10 Questions Your Startup Business Plan Must Answer


1. What need does your startup business meet?

This goes beyond the typical “What does your business do”.

Investors read a lot of business plans. Chances are, they already know what your business does. Give them something with a little more depth. Explain what problem is solved by your service or product.

Knowing what need you fulfil isn’t just for potential investors. Sure, they’ll have a better idea of why your company will be successful. But it will also help you learn to identify your customers’ needs. Because those may change! If you’re able to anticipate those changes, you can plan ahead and adjust your company’s focus. 

Adaptability equals success. 

2. What makes your brand different?

So you’ve established how your startup meets the needs of your target audience. Now you need to figure out how you serve those needs better, or in a different way, than your competition. 

Here are a couple of questions to ask yourself: 

  • What are four key factors that set your company apart from other solutions? 
  • How can you translate these differences into a long-term advantage for your startup? 

Acknowledging your competition doesn’t weaken your business plan. 

In fact, learning more about them may strengthen your own business model! Research how they operate. Learn what they do wrong, what they do right, and how their business is doing in your local market. 

3. Who is your target market?

Marketing to everyone would be a serious challenge. Narrowing down your target market will help you develop a better marketing and advertising strategy. 

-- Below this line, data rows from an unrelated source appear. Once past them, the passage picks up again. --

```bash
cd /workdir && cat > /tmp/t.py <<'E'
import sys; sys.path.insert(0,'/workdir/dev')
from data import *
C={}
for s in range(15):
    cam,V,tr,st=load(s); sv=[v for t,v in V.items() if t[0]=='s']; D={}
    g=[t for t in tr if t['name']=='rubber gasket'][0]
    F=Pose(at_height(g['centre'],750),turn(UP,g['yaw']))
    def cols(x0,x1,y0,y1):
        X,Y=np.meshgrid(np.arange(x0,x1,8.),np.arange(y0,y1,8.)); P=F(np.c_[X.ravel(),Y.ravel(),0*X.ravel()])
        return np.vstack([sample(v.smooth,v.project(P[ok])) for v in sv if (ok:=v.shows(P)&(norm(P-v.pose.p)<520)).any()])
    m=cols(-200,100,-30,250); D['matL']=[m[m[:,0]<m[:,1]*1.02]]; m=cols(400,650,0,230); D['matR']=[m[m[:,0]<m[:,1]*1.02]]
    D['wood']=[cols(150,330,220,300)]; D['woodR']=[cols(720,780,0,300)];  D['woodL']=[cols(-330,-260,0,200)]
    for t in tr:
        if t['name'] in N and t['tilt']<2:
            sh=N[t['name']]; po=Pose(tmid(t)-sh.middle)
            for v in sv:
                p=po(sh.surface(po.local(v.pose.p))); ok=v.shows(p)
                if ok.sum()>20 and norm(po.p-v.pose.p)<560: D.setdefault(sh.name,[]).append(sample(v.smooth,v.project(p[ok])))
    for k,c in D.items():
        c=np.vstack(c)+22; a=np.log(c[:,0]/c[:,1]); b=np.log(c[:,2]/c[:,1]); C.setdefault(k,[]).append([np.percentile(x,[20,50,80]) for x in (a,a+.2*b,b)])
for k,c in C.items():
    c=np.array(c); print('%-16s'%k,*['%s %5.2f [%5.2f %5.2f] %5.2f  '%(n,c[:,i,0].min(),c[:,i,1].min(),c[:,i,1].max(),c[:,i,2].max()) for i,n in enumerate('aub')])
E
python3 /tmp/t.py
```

Factors to consider as you narrow down your market research include things like: 

  • Age
  • Sex
  • Education
  • Geographic location
  • Marital status
  • Employment status and profession 

Don’t worry about your product or service becoming to niche. The needs of your target demographic may change over time! Fluctuations in your customers needs are just another opportunity to expand your business into other markets. 

4. What is your plan for promoting your startup? 

It doesn’t matter how genius your business idea is if no one knows about it. Marketing a business is every bit as important as creating it! 

All your research on your target market and competition will pay off here! 

Ask yourself: 

  • How will you attract your first customers? 
  • Where will you first introduce your product?  
  • What kinds of media will you use? Internet? TV? Audio? Why? 
  • What kind of social media presence do you have? Which platforms will you use? 

5. How will your business generate revenue?

This may seem a little obvious. But you’d be surprised how many startup business plans fail to dive into the specifics! 

Yes, of course you’ll make money by selling your product or service. But how are you going to sell them? Where will you sell from? How much will you charge? 

The answers to these questions will bring up a few more: 

  • What will your operating costs be? 
  • Will you need to hire employees? How will you pay them? 
  • Will you need to pay for services to operate your business? 
  • At what point will you break even?
  • What is your exit plan? Will the amount you expect to sell your business for be sufficient to pay off your debts? 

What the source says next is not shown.